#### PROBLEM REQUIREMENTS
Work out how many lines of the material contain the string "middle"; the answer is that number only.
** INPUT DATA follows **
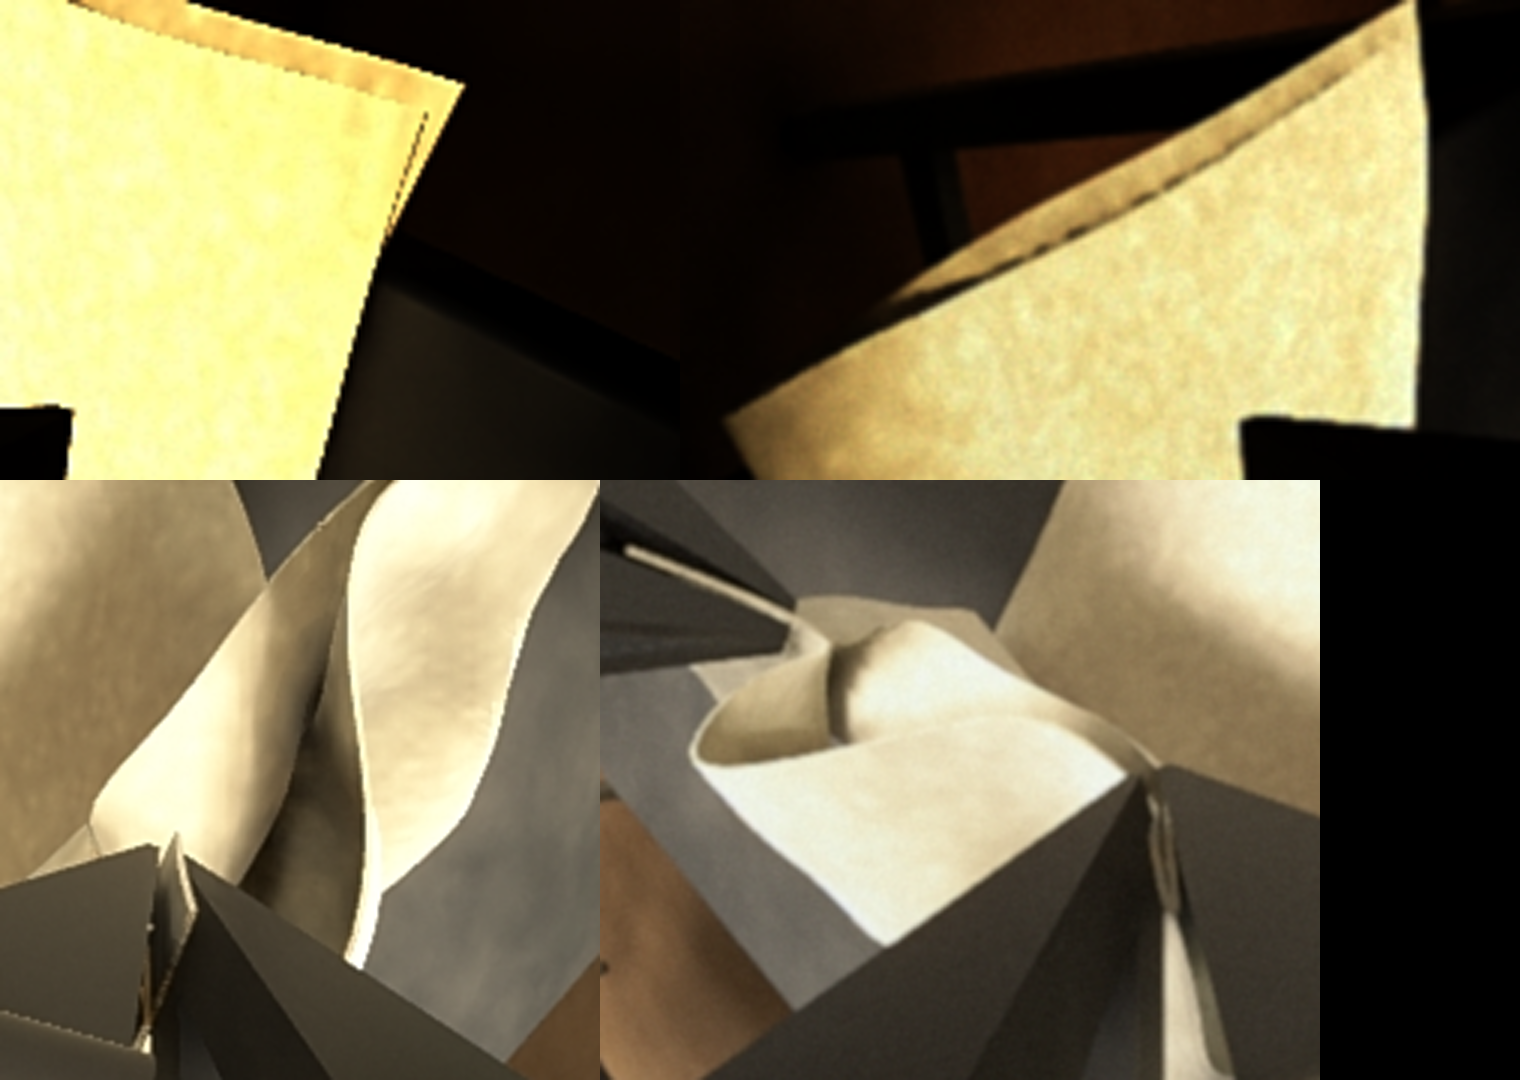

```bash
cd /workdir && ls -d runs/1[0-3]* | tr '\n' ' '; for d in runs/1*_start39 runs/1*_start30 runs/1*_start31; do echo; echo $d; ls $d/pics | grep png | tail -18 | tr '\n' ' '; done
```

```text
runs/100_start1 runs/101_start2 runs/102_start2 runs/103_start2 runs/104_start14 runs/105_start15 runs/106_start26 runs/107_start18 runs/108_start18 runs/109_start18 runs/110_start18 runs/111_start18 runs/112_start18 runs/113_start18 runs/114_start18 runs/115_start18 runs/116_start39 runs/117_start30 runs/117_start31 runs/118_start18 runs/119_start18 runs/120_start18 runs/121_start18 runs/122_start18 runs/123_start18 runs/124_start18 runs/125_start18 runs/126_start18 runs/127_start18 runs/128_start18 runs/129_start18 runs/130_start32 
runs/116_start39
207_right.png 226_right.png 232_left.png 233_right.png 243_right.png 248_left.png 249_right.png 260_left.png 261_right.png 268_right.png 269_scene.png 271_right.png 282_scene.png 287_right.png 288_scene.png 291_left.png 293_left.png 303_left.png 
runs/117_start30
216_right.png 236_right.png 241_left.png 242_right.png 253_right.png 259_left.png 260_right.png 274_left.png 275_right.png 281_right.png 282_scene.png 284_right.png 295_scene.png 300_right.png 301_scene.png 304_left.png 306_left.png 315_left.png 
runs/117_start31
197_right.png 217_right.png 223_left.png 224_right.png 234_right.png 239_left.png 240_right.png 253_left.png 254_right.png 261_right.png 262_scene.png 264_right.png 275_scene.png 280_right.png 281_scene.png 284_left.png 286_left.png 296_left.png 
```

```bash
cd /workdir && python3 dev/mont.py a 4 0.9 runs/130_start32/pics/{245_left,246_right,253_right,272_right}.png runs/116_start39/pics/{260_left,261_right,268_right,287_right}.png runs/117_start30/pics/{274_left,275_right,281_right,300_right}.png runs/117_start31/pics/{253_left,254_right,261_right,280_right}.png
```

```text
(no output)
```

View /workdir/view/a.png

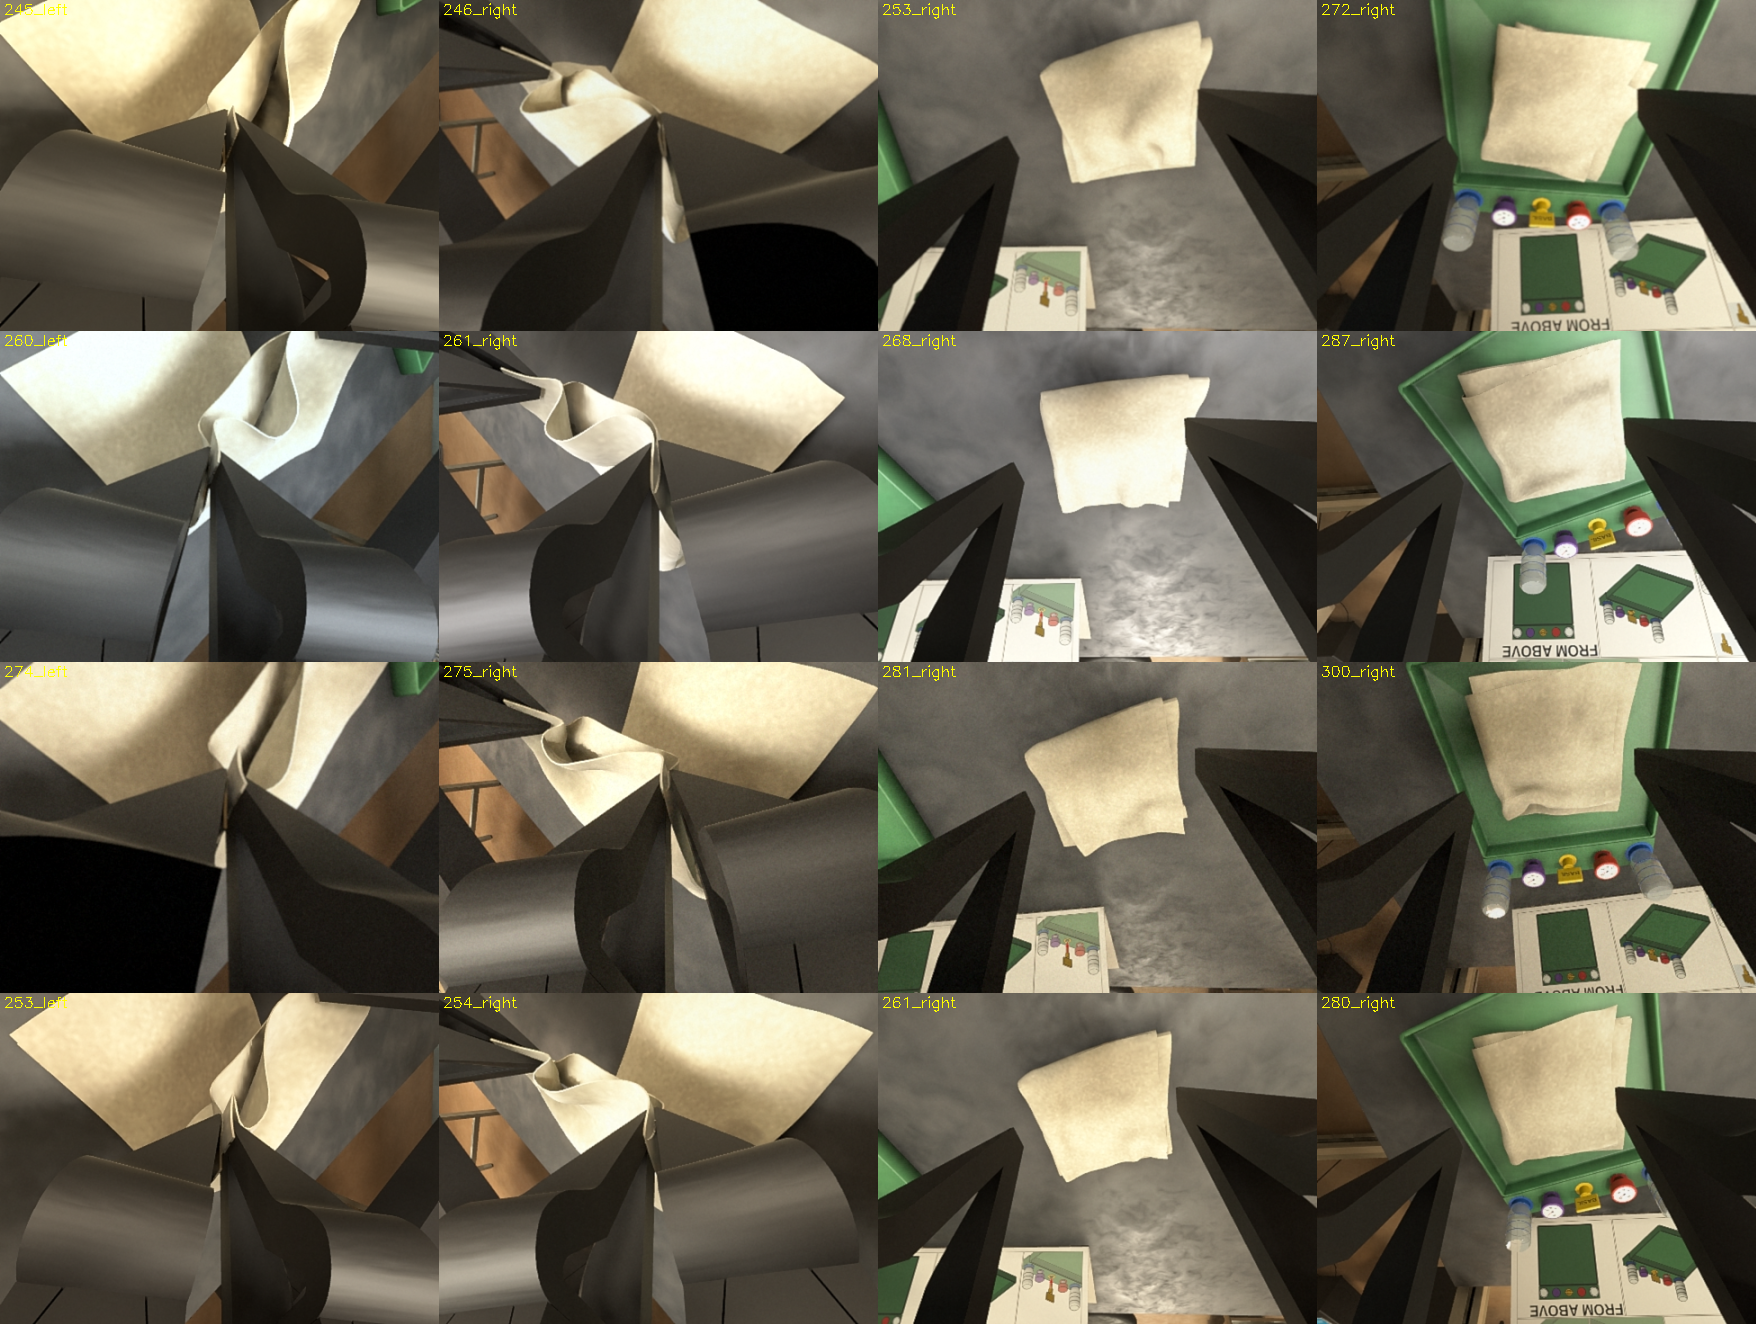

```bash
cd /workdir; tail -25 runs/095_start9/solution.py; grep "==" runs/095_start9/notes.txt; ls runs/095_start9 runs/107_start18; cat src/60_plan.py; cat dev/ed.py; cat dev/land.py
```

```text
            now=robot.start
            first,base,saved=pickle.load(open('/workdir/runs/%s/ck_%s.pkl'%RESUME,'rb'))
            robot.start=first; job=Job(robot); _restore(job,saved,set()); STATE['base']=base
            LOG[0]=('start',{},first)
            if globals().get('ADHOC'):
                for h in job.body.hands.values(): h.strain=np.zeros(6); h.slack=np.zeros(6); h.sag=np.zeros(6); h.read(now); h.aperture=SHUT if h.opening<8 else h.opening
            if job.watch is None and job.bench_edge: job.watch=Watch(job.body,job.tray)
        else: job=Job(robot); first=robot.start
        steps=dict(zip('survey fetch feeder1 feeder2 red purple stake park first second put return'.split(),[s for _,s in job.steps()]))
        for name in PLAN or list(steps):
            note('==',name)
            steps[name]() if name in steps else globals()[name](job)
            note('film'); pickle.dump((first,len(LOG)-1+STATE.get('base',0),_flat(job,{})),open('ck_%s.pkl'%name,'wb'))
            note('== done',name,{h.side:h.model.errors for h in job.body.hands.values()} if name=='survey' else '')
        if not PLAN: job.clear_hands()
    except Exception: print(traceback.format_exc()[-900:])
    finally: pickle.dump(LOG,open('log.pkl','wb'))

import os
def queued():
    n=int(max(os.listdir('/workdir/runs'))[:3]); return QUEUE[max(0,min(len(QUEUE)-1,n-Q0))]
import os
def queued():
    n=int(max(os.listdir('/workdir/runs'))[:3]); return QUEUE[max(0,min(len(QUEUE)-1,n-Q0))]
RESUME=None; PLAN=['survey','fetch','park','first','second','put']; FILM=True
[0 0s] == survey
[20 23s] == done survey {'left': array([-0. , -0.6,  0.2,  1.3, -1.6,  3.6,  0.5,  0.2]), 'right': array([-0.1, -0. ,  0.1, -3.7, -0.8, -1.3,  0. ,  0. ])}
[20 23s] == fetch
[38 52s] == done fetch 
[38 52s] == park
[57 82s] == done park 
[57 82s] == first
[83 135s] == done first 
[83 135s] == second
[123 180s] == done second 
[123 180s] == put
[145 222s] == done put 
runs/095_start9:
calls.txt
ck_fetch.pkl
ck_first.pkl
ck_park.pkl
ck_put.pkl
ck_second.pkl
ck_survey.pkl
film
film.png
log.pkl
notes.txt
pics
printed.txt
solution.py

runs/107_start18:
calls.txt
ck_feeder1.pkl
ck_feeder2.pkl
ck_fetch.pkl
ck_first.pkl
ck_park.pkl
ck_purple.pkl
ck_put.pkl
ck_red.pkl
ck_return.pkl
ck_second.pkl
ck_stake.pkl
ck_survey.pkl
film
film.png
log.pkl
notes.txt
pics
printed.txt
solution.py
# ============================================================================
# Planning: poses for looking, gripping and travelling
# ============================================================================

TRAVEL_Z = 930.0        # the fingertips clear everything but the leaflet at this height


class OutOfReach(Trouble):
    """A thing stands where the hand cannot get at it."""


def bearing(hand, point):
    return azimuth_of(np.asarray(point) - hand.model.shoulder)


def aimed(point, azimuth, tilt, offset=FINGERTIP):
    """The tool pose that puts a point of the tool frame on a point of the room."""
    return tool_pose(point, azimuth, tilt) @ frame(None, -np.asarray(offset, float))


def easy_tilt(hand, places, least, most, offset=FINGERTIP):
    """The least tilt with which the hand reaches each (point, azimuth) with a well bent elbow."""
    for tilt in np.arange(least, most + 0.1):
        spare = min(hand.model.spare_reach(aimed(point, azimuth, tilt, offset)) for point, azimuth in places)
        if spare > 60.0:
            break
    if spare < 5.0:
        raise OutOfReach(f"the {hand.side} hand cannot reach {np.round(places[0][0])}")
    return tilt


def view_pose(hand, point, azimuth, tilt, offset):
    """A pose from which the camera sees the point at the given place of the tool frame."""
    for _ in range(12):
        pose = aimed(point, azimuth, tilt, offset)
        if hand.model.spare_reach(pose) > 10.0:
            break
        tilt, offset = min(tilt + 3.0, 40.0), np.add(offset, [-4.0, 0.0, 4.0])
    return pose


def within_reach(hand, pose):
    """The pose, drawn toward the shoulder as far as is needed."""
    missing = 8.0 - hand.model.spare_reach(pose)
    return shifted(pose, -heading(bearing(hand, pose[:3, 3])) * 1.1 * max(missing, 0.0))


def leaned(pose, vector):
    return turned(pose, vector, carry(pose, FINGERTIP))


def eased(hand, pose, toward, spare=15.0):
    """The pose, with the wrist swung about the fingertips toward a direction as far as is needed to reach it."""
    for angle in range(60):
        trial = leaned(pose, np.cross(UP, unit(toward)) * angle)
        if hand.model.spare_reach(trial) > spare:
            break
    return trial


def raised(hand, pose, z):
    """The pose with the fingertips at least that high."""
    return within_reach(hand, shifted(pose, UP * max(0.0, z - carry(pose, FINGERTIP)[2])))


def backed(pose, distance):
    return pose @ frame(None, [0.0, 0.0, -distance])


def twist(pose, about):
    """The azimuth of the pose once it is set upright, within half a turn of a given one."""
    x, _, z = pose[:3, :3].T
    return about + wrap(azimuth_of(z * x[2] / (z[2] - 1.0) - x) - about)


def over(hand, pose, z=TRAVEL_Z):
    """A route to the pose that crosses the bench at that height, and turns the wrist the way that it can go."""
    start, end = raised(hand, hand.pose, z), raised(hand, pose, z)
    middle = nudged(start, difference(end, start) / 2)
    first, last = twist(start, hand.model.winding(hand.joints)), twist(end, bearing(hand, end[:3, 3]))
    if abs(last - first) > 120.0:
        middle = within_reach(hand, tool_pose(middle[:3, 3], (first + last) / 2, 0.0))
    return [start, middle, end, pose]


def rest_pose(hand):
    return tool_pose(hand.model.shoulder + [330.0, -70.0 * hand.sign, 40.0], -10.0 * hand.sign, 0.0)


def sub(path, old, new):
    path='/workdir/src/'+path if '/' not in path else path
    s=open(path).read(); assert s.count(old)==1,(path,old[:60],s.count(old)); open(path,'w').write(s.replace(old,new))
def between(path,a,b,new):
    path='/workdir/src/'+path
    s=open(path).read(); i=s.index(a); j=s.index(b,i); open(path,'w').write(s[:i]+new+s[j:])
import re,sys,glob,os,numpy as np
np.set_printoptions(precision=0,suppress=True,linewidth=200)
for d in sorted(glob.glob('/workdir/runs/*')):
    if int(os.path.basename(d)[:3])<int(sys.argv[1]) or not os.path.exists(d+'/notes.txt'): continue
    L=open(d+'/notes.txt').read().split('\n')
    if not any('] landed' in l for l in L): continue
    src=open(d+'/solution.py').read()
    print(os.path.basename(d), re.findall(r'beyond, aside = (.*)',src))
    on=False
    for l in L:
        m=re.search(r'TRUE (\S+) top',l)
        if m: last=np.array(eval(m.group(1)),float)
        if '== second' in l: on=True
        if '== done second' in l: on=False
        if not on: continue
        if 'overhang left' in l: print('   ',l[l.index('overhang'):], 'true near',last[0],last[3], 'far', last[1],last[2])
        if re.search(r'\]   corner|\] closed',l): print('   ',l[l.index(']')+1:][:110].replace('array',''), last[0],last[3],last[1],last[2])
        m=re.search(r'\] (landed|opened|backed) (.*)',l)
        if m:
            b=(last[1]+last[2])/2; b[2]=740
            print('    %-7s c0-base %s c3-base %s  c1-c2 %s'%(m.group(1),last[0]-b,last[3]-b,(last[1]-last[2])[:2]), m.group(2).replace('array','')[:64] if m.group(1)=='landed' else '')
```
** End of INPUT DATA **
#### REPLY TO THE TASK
3